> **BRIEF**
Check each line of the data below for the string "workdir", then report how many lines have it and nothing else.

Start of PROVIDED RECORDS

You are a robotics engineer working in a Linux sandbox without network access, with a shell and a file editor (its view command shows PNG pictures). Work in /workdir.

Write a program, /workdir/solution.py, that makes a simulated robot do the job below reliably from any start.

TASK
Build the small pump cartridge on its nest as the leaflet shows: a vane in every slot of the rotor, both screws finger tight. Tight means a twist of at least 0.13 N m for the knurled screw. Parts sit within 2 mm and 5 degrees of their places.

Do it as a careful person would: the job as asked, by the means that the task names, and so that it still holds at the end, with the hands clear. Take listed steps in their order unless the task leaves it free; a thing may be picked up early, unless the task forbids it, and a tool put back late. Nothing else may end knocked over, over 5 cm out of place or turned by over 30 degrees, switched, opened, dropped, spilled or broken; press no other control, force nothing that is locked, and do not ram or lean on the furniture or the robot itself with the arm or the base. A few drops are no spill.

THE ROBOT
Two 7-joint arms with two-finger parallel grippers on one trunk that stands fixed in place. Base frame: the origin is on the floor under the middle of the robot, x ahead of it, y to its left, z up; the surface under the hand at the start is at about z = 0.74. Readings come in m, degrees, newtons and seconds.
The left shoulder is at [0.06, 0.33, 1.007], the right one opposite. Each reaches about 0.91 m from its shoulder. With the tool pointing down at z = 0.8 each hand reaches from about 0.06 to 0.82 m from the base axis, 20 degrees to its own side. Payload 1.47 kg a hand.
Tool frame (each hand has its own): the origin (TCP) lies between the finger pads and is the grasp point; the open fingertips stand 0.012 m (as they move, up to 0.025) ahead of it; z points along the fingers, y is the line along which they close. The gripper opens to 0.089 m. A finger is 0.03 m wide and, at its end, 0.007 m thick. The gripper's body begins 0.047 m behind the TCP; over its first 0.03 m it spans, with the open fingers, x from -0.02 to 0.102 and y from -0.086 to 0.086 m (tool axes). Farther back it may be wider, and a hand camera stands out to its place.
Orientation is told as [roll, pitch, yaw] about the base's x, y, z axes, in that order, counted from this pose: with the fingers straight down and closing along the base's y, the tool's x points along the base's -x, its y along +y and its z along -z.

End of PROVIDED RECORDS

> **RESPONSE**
2